9. Frequently Asked Questions (FAQs)

• Why use a Proxy Contract instead of deploying a new contract? Using a Proxy helps maintain a single, fixed contract address for users and integrated applications, avoiding costly data migration (migration) and requiring users to move to a new address every time there is an update or bug fix.  

• What is the core difference between the CALL and DELEGATECALL commands? In the CALL command, the target contract runs on its own memory. In contrast, DELEGATECALL loads the target contract's code but executes in the "context" of the calling contract, meaning it uses the memory, balance, and preserves the msg.sender of the calling contract.  

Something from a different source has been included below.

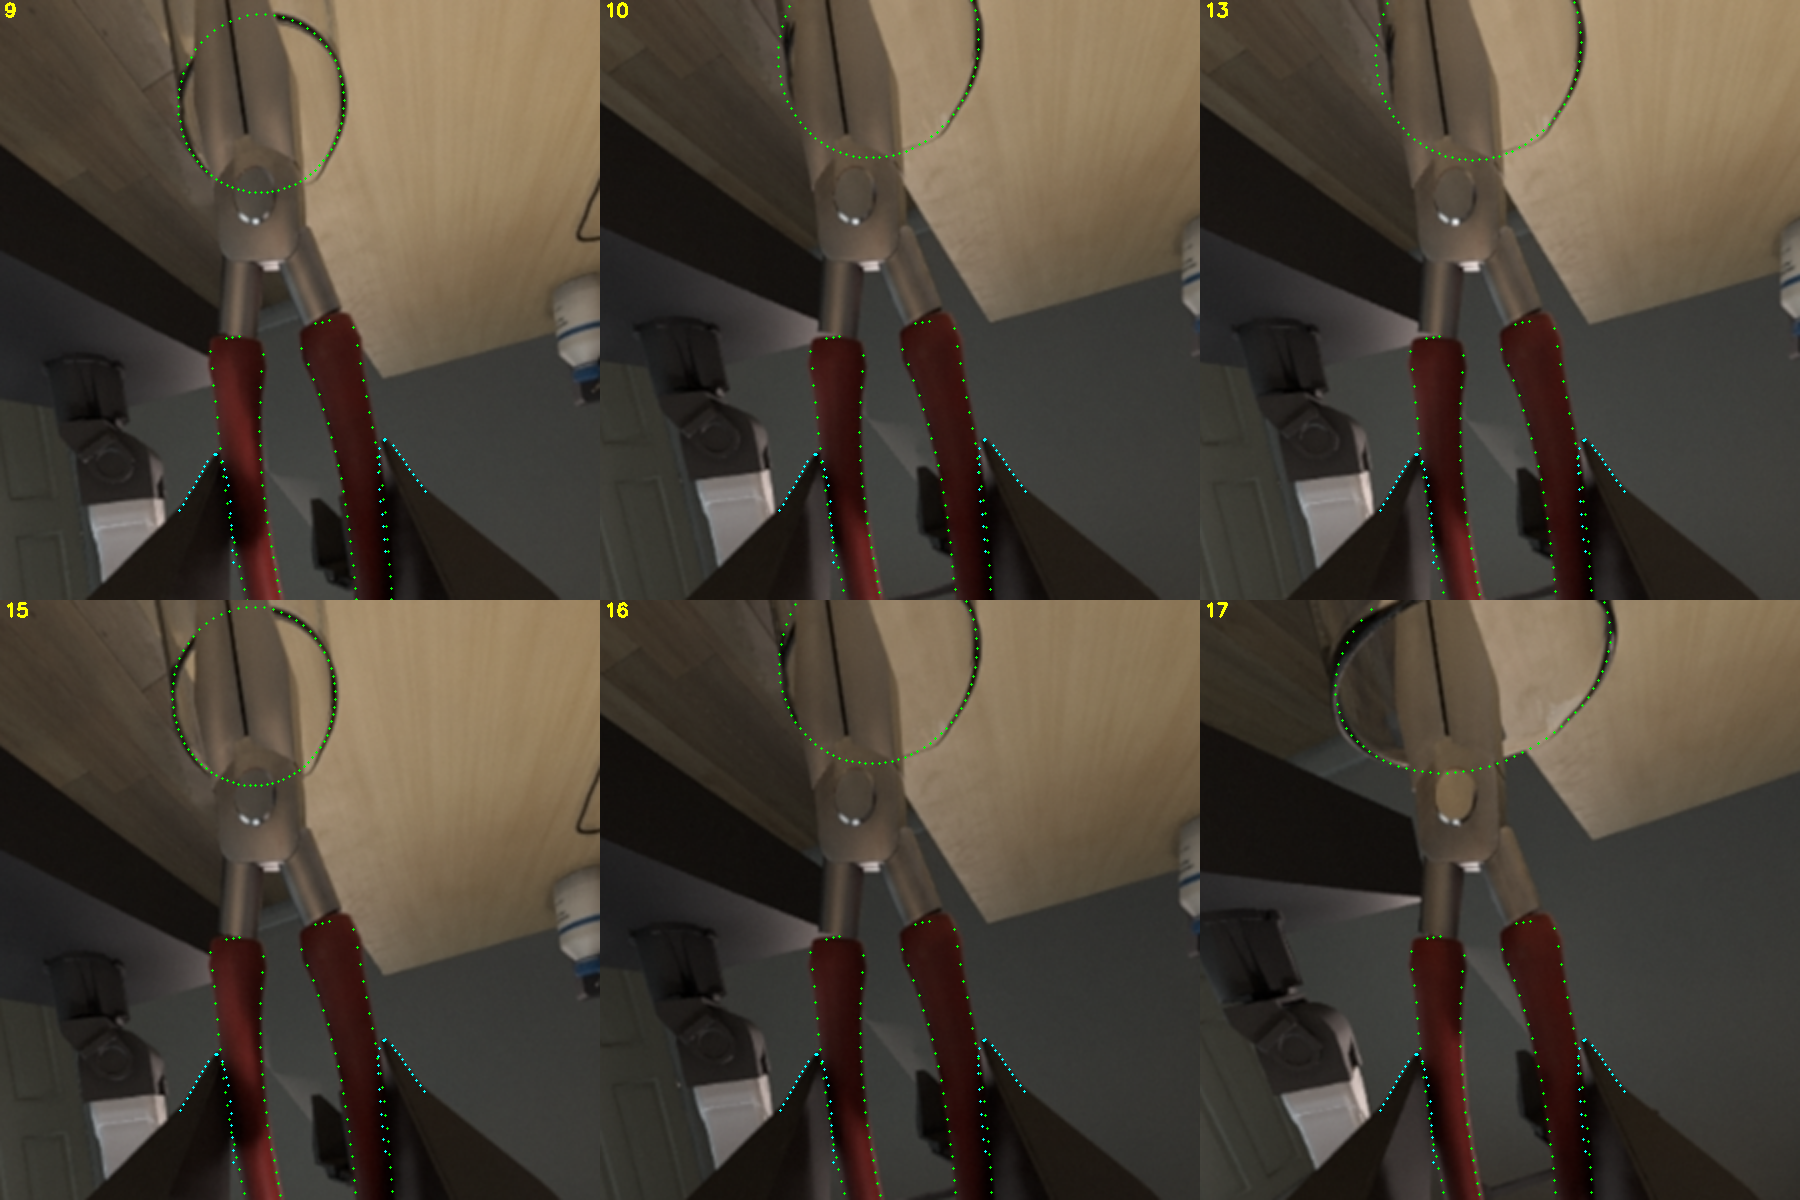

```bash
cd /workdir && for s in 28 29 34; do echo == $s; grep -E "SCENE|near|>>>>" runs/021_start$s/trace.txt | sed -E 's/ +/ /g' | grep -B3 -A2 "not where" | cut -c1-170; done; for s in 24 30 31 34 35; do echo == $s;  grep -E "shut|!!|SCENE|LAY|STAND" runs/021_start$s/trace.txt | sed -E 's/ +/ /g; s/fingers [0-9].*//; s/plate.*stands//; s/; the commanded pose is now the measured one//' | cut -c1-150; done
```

• Why does Transparent Proxy consume more gas than UUPS? Transparent Proxy requires checking whether the caller is an Admin or not at each transaction to decide the direction of the call (to admin or to logic). UUPS eliminates this check at the Proxy because the upgrade logic is directly in the Implementation contract.  

• How to identify a project using Proxy? On Etherscan, users can find the button "Is this a proxy?" or the "Read as Proxy"/"Write as Proxy" tabs. If so, it is definitely an authorization contract.  

• What is Storage Gap? This is a technique of placing empty arrays (e.g. uint256 private __gap;) in the base contract to reserve storage space for new variables in the future, preventing memory location jostling of legacy contracts.  

• What is the risk of not initializing the Proxy? If the initialize function is not called immediately after deployment, an attacker can call this function himself to become the owner of the contract and take full control.  

• Why can't Proxies use constructors? Because the code in constructor only runs once at the Logic contract's address when it is deployed, while the actual user state is at the Proxy's address.  

• What is Function Selector Clashing? This is the phenomenon of two functions having different names but having the same 4-byte identifier. Hackers can take advantage of this to trick users into calling a business function but in reality activate a dangerous admin function.  

• How to ensure the Proxy upgrade is safe? The project should use a multi-signature wallet (Multisig) combined with a Timelock mechanism (delay execution time) so that the community has time to test the new source code before it takes effect.  

• Can Proxy upgrades be disabled? Yes. Developers can upgrade to an Implementation that does not contain upgrade logic or use an admin waiver to make the Proxy a permanent immutable contract.  

• How is a Beacon Proxy different from a regular Proxy? Instead of each Proxy storing a Logical address, they point to an intermediary contract (Beacon). Updating the Beacon will simultaneously upgrade thousands of dependent Proxies in a single transaction.  

• What is the role of the ProxyAdmin contract? In OpenZeppelin's Transparent Proxy model, ProxyAdmin is an intermediary contract that takes ownership of the Proxy, helping to administer upgrades securely and separately from regular user interactions.  

• How to detect backdoors in Proxies? Users should check if the Implementation source code has been verified and use tools like Slither to scan for functions with onlyOwner permissions that can withdraw funds or block transactions.  

• What is Flash Upgrade Attack? This is an attack technique when hackers upgrade Proxy to malicious code, steal money, then immediately upgrade back to the old version in just one transaction to erase on-chain traces.  

• How to initialize a Proxy in the safest way? Developers should use the atomic initialization process, meaning that deploying the Proxy and calling the initialize function takes place in the same transaction to avoid being "picked on" by hackers.

Proxy Contract is an inevitable technical solution for the development of the Blockchain ecosystem. However, this flexibility also brings risks if not managed transparently. Tan Phat Digital believes that transparency in governance and user prudence are the true "immutability" that the community needs to aim for in the volatile Web3 world.